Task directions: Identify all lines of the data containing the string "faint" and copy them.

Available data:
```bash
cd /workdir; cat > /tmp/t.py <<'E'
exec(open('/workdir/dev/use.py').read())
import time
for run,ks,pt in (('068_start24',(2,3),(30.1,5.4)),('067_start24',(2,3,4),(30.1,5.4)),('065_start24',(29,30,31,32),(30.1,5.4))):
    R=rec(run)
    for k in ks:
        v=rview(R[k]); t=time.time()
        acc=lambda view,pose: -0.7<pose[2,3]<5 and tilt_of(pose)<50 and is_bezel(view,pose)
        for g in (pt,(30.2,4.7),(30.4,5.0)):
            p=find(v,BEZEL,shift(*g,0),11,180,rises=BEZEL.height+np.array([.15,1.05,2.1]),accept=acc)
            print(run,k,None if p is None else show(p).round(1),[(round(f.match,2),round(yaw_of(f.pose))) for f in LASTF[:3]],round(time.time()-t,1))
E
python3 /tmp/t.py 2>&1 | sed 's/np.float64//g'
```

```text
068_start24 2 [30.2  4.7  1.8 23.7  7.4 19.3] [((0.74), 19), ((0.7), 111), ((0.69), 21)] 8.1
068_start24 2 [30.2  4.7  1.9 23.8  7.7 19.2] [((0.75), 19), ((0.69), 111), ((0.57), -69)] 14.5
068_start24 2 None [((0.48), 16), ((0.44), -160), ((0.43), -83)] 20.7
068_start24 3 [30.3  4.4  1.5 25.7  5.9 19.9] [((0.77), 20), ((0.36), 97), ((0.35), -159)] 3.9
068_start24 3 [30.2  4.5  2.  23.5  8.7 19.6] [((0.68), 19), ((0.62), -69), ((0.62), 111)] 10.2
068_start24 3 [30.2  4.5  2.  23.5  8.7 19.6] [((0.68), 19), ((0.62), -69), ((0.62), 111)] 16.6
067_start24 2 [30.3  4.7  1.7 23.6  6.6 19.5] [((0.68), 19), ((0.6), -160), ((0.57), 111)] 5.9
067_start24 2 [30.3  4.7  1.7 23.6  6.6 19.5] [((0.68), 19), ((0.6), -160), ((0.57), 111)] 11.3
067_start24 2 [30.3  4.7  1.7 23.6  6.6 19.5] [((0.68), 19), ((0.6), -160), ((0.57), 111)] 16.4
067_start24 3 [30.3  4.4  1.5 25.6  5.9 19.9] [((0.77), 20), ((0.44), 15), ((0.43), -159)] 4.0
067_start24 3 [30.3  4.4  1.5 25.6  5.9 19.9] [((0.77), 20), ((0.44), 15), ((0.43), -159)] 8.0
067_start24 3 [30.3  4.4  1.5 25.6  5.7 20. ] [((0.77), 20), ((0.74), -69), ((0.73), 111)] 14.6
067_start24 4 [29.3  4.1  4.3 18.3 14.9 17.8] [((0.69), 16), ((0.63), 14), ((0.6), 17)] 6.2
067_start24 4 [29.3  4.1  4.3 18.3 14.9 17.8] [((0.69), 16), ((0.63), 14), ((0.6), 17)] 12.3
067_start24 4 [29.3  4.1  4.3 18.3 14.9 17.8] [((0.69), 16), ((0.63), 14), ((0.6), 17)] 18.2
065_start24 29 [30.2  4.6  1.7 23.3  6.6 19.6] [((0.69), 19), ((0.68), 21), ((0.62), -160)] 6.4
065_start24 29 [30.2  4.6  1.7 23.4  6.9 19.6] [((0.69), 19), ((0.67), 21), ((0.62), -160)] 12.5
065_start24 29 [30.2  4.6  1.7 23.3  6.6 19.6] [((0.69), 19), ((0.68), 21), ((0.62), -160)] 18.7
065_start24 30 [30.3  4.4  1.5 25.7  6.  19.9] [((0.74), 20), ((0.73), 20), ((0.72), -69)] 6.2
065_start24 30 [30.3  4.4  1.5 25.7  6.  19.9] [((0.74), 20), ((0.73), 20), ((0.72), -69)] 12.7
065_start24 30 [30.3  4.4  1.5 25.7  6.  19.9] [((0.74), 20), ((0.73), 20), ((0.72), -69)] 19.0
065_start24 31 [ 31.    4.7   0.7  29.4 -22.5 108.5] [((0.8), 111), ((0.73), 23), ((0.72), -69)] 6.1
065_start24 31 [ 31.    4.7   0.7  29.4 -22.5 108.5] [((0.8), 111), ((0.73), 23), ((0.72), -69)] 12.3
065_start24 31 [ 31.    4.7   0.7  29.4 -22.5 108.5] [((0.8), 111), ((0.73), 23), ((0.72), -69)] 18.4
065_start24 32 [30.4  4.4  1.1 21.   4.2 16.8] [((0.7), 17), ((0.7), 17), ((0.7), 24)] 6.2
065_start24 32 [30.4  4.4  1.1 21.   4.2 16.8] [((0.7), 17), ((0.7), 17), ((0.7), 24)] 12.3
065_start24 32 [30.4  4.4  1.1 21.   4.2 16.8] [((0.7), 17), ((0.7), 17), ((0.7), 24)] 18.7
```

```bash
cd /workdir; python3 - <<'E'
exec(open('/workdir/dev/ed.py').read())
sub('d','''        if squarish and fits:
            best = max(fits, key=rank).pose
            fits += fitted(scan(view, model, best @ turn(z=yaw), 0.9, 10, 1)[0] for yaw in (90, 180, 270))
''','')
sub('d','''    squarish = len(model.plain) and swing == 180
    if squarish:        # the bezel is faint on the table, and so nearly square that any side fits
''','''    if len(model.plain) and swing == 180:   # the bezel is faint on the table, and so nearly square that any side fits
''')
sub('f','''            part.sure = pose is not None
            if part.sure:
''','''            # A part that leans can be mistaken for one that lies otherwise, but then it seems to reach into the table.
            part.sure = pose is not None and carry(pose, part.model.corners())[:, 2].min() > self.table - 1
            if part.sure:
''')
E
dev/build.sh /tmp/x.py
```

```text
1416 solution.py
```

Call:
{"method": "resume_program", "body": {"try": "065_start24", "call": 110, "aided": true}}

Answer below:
    if squarish:        # the bezel is faint on the table, and so nearly square that any side fits
''','''    if len(model.plain) and swing == 180:   # the bezel is faint on the table, and so nearly square that any side fits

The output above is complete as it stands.